Ep14. Public Market Volatility, AI Air Pocket, $GOOG Ruling | BG2 w/ Bill Gurley & Brad Gerstner - BG2Pod with Brad Gerstner and Bill Gurley Recap
Podcast: BG2Pod with Brad Gerstner and Bill Gurley
Published: 2024-08-09
Duration: 1 hr 26 min
Summary
In this episode, Brad Gerstner and Bill Gurley discuss the recent volatility in public markets, the implications of AI developments, and how these factors have influenced investment strategies. They emphasize the importance of adjusting risk exposure in response to changing market conditions.
What Happened
The episode opens with a reflection on the current state of public markets, highlighting a significant downturn with the S&P down 8% and the QQQ down 11%. Brad recalls a humorous yet sobering story about Peter Lynch's experience during the 1987 market crash, drawing parallels to the recent volatility. The conversation quickly shifts to the broader implications of these market shifts, particularly for active managers like Gurley, who must navigate risk-reward dynamics daily.
Bill Gurley provides insight into how the market's recent performance is part of a typical cycle of consolidation following substantial gains. He notes that since Q1 of 2023, stocks have seen a remarkable 60% uptick, with some individual stocks, like NVIDIA, doubling in value. However, as the market hits all-time highs, Gurley explains that the skew in risk has shifted negatively, prompting a reduction in risk exposure. This adjustment reflects a cautious approach in light of potential economic challenges, including an upcoming election and concerns over AI market dynamics.
Key Insights
- Public markets are experiencing significant volatility, with major indices seeing dramatic declines.
- The recent market downturn is viewed as a healthy consolidation following substantial gains over the previous quarters.
- Active managers must continuously adjust their risk exposure based on changing market conditions and economic indicators.
- The landscape of investment is shifting due to AI developments, which could lead to potential market corrections.
Key Questions Answered
What is the significance of the recent public market volatility?
The recent volatility in public markets has seen significant declines, with the S&P down 8% and the QQQ down 11%, wiping out substantial market value. Bill Gurley emphasizes that while this may seem alarming, it is essential to contextualize these fluctuations within the broader trends of the market. He argues that this period of decline is part of a typical consolidation phase following a remarkable 60% increase in stocks since early 2023.
How do AI developments impact market performance?
Gurley discusses the concept of an 'AI air pocket,' which refers to potential market corrections stemming from the rapid rise in valuations of AI-related stocks. He highlights that while AI has driven significant gains, the market's reaction can be unpredictable, and there is growing concern about sustaining those high valuations amidst economic uncertainties.
What strategies should investors adopt in light of changing market conditions?
Brad Gerstner stresses the importance of active management in public markets, particularly in volatile times.
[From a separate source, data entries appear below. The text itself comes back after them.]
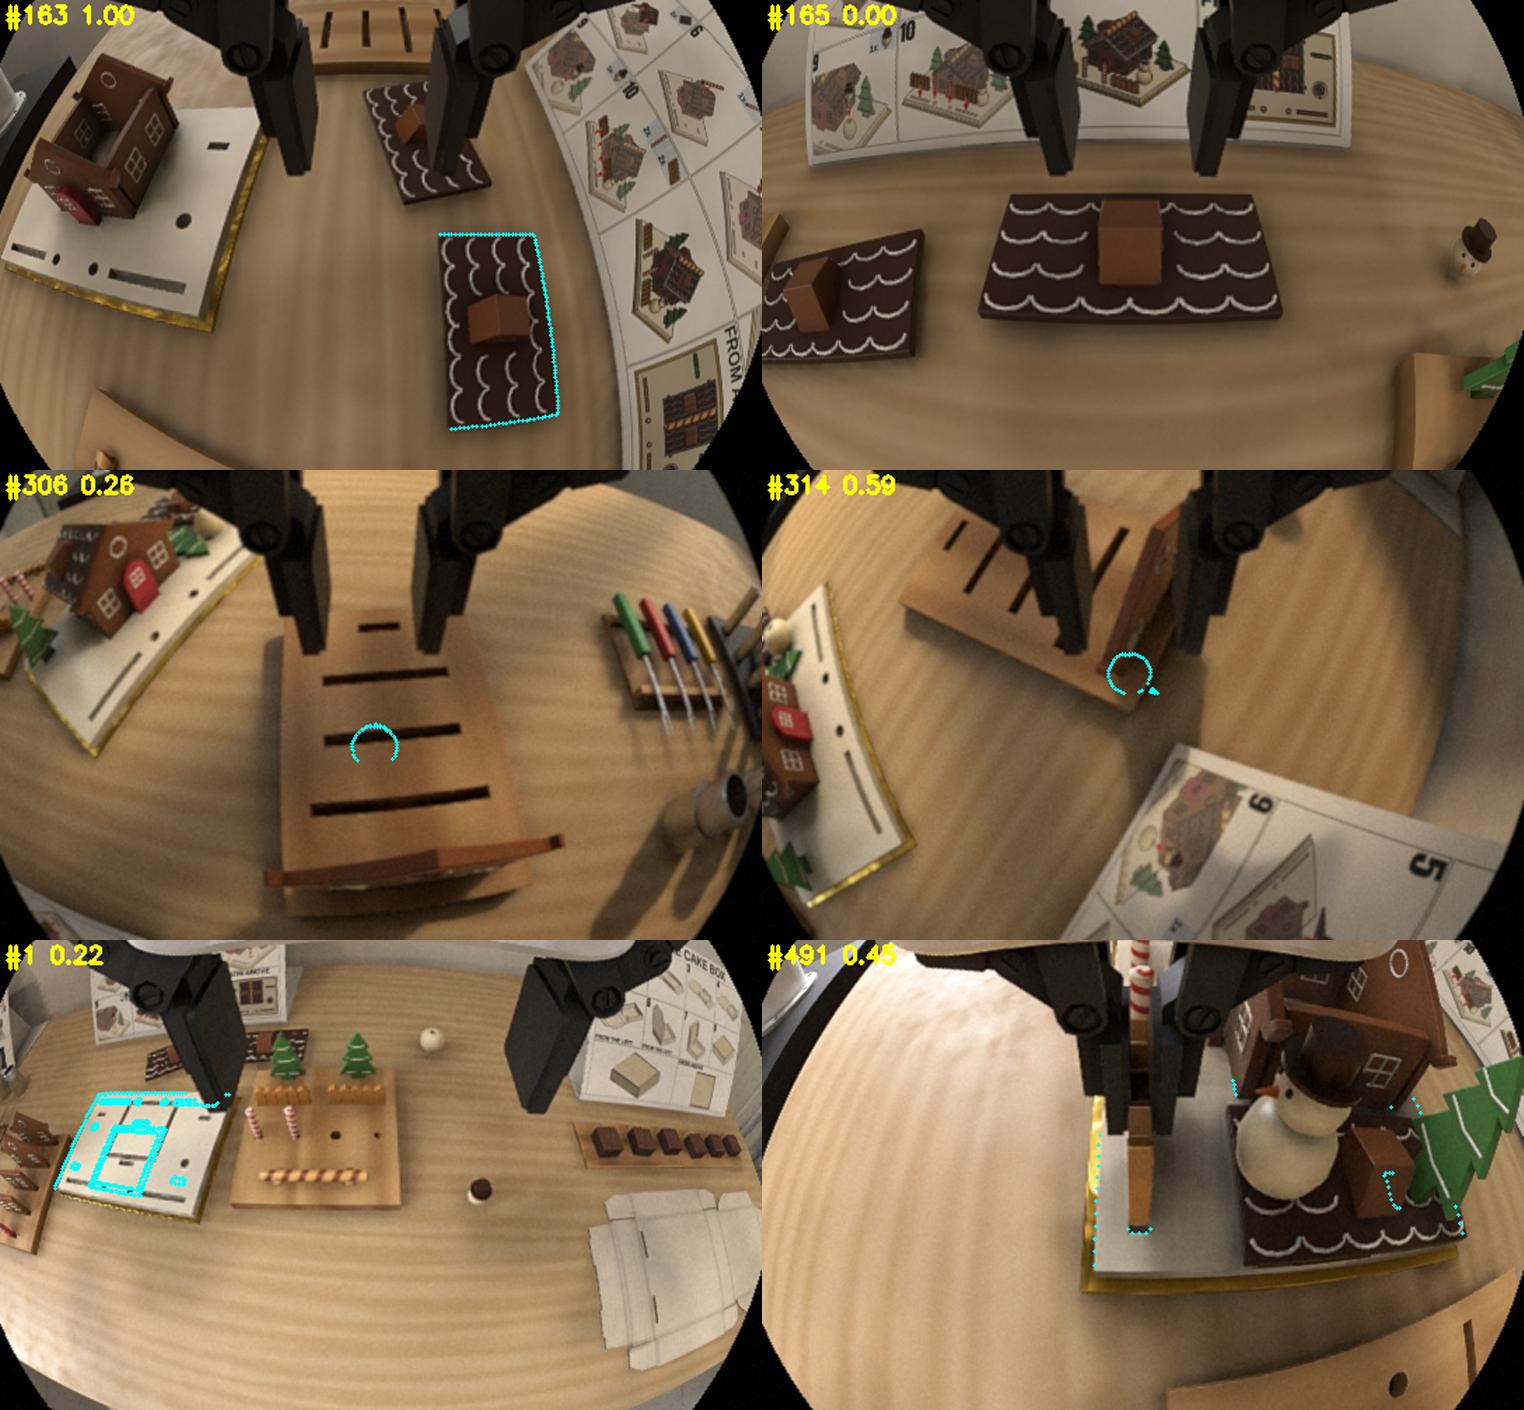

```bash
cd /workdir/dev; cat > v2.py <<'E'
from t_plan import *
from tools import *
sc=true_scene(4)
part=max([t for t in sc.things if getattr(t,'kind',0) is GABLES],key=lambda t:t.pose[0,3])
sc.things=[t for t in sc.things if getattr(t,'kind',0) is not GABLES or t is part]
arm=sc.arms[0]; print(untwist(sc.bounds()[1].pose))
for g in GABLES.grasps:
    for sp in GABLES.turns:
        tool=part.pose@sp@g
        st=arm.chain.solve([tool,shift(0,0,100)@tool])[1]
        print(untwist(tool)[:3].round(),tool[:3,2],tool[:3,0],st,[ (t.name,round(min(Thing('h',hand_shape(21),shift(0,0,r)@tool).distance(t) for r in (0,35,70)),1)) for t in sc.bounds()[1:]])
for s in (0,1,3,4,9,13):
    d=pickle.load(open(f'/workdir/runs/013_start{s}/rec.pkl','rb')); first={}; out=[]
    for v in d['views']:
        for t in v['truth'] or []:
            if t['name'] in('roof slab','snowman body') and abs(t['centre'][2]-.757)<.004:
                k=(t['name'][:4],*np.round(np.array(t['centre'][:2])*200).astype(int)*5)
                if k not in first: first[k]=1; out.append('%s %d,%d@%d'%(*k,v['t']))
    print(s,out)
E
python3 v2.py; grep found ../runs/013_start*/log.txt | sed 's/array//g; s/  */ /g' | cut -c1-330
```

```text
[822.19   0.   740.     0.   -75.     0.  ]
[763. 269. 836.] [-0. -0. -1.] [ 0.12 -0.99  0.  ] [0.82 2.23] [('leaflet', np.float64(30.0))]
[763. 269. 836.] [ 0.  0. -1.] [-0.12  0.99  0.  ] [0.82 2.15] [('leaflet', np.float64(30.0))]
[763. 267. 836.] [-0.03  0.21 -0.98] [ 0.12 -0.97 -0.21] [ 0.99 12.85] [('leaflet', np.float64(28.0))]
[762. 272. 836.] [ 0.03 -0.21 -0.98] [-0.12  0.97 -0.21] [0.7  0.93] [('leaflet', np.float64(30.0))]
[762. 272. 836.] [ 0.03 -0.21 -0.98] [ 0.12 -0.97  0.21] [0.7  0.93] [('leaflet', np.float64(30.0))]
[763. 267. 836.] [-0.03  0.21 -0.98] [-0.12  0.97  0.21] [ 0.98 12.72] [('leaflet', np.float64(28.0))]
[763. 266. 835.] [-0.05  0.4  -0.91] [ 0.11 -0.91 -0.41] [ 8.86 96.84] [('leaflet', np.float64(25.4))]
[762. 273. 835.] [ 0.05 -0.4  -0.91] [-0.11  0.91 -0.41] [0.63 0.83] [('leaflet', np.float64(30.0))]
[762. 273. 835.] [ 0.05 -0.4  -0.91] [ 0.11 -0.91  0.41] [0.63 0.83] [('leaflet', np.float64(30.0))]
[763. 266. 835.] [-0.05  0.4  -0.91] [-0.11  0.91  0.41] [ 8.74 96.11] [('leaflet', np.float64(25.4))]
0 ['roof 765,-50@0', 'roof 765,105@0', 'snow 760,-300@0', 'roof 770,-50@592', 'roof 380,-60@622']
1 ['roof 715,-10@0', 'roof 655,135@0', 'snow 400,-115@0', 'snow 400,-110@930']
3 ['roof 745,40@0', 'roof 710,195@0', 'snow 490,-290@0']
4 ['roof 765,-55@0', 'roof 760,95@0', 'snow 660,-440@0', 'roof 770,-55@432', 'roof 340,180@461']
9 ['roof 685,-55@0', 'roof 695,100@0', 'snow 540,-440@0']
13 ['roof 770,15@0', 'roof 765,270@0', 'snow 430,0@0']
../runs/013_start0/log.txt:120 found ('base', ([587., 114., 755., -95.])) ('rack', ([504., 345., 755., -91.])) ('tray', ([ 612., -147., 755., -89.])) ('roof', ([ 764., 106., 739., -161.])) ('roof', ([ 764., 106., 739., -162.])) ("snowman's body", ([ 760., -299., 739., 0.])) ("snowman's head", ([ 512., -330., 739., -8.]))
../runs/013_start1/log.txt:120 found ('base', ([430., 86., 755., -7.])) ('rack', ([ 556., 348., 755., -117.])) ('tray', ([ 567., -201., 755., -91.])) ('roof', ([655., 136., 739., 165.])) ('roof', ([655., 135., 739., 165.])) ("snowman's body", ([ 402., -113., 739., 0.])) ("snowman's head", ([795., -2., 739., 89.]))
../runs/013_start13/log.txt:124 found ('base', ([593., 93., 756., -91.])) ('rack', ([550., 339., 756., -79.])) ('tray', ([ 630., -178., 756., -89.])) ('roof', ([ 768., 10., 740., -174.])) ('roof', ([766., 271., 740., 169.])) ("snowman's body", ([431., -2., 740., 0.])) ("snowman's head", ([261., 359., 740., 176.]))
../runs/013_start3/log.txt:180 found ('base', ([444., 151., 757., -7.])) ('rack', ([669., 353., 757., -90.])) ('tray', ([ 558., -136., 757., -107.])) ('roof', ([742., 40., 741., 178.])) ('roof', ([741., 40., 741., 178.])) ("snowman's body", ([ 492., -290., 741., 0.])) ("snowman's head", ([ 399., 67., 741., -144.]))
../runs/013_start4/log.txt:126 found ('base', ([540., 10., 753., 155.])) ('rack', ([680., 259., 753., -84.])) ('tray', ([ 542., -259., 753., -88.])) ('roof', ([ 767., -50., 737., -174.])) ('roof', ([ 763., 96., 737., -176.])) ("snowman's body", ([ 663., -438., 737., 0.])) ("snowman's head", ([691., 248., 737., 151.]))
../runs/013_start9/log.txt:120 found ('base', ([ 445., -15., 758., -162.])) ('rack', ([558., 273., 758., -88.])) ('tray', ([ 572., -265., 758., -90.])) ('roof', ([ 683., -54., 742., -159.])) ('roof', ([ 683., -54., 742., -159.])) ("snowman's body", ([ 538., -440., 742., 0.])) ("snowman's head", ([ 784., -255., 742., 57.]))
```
He explains that as market dynamics shift, it becomes crucial for investors to adjust their risk exposure. This involves reducing positions when the risk-reward profile becomes less favorable, akin to changing bet sizes in a poker game based on the cards dealt.
What does Bill Gurley mean by 'reducing the bet size'?
In the context of market volatility, Gurley refers to 'reducing the bet size' as a strategy to minimize risk exposure when the market outlook appears negative. He contrasts the earlier bullish sentiment at the start of 2023 with the current cautious stance as prices have surged and signs of potential economic slowdowns emerge. By reducing net exposure to the market, investors can better manage their risk in uncertain environments.
How should investors interpret recent earnings expectations?
Gurley points out that as market prices have increased, earnings expectations have become more uncertain. Initially, there was a consensus that earnings would exceed expectations, but as signs of an economic slowdown appear, the outlook has shifted. This change in sentiment has caused a re-evaluation of risk, with a growing belief that earnings misses could occur, leading to a more cautious investment approach.